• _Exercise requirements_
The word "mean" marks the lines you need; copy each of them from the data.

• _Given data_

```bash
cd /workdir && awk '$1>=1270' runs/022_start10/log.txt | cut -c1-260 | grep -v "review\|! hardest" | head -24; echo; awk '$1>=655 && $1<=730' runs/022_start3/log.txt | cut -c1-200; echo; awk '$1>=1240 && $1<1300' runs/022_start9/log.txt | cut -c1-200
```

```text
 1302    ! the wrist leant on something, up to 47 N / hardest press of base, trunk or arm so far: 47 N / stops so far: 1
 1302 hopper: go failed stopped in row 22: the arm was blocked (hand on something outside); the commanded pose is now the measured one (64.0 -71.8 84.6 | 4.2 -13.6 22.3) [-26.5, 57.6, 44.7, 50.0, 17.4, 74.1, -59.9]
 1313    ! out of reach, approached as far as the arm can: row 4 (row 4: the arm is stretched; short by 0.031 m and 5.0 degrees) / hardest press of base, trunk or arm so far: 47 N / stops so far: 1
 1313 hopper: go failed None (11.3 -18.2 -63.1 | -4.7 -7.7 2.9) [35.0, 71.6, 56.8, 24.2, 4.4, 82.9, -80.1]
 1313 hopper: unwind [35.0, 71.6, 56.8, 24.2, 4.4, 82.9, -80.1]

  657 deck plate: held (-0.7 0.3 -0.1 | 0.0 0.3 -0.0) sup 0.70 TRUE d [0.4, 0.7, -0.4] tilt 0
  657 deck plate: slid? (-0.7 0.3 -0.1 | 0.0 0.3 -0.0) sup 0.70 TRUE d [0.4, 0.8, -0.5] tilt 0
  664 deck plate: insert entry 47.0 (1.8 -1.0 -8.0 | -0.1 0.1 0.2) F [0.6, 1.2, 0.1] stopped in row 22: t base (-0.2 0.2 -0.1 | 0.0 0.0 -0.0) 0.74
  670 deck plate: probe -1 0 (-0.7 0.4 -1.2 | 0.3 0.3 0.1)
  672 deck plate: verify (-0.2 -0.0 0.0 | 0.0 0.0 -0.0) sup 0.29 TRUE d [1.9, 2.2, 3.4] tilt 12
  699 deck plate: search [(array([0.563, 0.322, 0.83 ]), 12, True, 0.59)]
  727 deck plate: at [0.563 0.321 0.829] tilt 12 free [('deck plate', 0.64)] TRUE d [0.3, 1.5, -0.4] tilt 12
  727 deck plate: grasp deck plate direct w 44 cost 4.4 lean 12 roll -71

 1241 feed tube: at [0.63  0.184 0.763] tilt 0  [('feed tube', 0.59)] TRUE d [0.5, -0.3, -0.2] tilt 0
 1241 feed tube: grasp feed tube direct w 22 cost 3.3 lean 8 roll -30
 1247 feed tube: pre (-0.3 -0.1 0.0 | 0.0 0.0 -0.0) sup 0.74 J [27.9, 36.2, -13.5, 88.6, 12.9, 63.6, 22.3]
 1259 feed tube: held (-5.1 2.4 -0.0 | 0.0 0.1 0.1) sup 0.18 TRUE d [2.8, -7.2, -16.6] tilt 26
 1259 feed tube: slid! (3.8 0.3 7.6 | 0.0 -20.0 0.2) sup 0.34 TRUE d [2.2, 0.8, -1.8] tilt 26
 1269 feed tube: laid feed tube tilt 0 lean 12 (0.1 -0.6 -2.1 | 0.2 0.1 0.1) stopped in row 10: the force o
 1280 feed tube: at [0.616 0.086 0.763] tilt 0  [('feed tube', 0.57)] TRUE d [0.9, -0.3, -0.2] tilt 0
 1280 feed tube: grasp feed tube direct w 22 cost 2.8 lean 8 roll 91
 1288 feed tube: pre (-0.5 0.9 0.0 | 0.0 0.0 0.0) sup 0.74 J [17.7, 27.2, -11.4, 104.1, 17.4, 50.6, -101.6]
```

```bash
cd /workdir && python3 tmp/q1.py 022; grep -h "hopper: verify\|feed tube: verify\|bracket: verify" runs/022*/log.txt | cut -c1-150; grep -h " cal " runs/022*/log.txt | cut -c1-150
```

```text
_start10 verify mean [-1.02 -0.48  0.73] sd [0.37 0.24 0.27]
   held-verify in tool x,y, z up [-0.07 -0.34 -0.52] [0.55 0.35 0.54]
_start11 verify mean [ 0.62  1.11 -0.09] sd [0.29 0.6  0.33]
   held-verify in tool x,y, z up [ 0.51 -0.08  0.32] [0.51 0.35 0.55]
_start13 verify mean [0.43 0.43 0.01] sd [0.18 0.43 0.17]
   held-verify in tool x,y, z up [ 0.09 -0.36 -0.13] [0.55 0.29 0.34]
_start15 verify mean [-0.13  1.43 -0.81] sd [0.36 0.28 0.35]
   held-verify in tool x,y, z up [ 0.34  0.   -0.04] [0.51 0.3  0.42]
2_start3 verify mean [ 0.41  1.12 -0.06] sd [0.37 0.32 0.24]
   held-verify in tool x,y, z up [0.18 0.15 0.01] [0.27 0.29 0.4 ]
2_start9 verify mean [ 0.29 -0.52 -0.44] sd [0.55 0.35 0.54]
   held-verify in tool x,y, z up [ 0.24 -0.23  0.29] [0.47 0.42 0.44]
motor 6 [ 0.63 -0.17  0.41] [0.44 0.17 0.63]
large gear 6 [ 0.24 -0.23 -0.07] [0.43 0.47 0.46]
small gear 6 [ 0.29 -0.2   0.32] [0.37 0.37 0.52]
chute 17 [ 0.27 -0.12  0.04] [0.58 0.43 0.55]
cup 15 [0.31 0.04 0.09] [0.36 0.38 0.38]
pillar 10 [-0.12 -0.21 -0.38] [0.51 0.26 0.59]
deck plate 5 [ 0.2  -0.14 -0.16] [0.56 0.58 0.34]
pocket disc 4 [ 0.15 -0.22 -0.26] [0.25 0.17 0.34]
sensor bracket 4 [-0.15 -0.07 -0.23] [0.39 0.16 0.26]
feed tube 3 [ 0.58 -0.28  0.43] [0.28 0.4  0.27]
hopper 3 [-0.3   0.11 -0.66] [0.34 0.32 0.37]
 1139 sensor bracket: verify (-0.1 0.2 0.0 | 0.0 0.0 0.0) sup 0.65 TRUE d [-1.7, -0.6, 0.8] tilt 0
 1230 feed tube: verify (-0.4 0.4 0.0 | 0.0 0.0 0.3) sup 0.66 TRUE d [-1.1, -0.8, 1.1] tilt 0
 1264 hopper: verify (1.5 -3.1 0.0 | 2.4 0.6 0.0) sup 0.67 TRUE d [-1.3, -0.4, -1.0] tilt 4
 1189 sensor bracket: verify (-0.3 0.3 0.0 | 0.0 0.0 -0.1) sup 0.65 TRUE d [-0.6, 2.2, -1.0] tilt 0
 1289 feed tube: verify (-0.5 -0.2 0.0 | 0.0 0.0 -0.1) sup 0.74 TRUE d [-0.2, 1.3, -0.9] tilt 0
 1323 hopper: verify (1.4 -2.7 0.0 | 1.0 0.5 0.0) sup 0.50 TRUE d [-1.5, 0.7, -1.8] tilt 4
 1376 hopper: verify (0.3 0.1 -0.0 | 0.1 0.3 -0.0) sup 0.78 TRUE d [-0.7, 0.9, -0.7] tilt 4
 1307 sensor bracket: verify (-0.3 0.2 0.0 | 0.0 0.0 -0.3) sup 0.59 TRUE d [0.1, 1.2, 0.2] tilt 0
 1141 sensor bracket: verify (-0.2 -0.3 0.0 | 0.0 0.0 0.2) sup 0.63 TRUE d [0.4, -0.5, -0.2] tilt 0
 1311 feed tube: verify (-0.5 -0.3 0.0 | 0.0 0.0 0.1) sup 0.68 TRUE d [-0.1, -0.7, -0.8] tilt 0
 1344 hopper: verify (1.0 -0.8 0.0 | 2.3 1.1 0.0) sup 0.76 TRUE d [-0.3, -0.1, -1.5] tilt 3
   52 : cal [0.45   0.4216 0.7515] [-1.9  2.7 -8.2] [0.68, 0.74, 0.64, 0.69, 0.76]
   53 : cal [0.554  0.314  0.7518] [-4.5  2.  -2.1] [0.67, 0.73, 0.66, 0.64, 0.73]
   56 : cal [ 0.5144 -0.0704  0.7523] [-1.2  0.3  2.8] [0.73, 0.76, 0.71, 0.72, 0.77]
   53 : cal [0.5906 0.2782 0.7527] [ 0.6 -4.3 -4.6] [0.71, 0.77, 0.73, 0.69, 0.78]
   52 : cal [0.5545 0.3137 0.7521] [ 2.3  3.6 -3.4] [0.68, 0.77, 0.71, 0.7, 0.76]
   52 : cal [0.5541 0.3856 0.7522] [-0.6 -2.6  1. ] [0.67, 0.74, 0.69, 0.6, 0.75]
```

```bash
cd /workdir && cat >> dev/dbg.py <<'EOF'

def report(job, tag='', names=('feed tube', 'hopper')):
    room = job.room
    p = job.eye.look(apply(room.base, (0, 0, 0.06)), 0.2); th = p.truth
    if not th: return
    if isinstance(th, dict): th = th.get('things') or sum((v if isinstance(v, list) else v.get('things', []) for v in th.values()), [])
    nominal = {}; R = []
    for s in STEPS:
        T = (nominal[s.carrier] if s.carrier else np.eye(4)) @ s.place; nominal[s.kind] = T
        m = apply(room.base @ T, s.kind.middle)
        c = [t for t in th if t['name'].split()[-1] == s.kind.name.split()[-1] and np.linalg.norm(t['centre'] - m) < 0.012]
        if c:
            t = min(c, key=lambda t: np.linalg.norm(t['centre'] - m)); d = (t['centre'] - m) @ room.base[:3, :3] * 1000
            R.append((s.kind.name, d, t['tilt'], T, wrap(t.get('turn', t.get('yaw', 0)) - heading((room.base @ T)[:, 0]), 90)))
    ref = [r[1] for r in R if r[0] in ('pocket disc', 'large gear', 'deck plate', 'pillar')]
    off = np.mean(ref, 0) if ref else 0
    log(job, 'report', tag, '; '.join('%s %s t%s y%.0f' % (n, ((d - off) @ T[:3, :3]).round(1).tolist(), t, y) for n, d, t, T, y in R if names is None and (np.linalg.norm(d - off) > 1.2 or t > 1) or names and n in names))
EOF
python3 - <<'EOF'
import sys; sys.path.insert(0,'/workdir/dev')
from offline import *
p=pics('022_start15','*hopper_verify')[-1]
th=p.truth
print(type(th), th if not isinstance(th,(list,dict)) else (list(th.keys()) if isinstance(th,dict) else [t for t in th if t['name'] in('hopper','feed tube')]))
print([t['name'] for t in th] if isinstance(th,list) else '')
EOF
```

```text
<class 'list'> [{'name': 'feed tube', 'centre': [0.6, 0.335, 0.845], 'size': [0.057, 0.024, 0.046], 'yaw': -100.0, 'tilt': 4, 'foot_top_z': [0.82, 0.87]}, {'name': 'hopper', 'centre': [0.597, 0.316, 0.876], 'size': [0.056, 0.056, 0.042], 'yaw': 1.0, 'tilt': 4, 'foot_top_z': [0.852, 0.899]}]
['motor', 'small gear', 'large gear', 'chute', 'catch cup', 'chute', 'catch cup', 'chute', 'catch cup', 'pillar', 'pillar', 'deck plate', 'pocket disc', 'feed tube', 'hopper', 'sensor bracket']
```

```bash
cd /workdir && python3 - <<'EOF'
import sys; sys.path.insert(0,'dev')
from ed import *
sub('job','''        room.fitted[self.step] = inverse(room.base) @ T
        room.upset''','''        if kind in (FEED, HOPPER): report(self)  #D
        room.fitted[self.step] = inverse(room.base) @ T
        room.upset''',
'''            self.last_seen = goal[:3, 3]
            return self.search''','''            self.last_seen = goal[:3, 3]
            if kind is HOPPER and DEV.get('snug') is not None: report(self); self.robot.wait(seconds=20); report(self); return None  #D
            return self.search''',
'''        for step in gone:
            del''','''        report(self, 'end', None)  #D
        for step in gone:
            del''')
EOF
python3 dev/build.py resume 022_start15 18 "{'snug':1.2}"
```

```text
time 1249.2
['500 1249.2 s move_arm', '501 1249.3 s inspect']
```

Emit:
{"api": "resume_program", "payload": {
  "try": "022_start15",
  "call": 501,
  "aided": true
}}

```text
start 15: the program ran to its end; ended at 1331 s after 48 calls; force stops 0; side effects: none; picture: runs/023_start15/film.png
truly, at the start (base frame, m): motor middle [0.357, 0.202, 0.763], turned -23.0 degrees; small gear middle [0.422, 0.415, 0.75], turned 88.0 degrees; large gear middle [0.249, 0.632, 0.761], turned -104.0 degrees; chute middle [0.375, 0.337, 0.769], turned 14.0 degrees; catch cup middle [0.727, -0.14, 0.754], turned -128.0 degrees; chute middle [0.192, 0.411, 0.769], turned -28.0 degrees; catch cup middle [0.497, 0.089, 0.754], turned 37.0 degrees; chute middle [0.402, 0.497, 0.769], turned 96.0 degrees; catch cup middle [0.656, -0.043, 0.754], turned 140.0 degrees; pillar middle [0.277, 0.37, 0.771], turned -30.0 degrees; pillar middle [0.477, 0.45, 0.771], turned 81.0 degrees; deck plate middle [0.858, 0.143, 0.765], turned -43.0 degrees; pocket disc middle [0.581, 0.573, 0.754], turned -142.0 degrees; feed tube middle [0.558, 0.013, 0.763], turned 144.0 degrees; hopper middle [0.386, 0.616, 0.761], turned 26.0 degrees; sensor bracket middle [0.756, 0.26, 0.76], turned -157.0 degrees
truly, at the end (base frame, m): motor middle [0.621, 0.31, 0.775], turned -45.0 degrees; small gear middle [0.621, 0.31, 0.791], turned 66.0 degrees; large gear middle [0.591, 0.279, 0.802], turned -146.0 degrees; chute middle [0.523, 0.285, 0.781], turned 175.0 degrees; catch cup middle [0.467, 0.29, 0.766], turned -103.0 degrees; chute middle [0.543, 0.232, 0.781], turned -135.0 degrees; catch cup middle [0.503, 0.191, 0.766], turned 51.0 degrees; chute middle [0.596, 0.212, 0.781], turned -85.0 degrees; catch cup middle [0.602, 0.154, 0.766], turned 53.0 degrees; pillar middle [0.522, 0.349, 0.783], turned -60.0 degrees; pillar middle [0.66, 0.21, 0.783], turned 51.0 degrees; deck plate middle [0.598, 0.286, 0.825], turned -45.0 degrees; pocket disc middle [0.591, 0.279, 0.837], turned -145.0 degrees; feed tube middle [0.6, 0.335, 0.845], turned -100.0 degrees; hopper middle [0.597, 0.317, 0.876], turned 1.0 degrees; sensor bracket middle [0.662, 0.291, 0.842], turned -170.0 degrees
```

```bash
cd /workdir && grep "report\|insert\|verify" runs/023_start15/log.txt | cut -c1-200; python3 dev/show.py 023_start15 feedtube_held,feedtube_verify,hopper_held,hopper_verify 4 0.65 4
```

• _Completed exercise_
_start10 verify mean [-1.02 -0.48  0.73] sd [0.37 0.24 0.27]
_start11 verify mean [ 0.62  1.11 -0.09] sd [0.29 0.6  0.33]
_start13 verify mean [0.43 0.43 0.01] sd [0.18 0.43 0.17]
_start15 verify mean [-0.13  1.43 -0.81] sd [0.36 0.28 0.35]
2_start3 verify mean [ 0.41  1.12 -0.06] sd [0.37 0.32 0.24]
2_start9 verify mean [ 0.29 -0.52 -0.44] sd [0.55 0.35 0.54]
    off = np.mean(ref, 0) if ref else 0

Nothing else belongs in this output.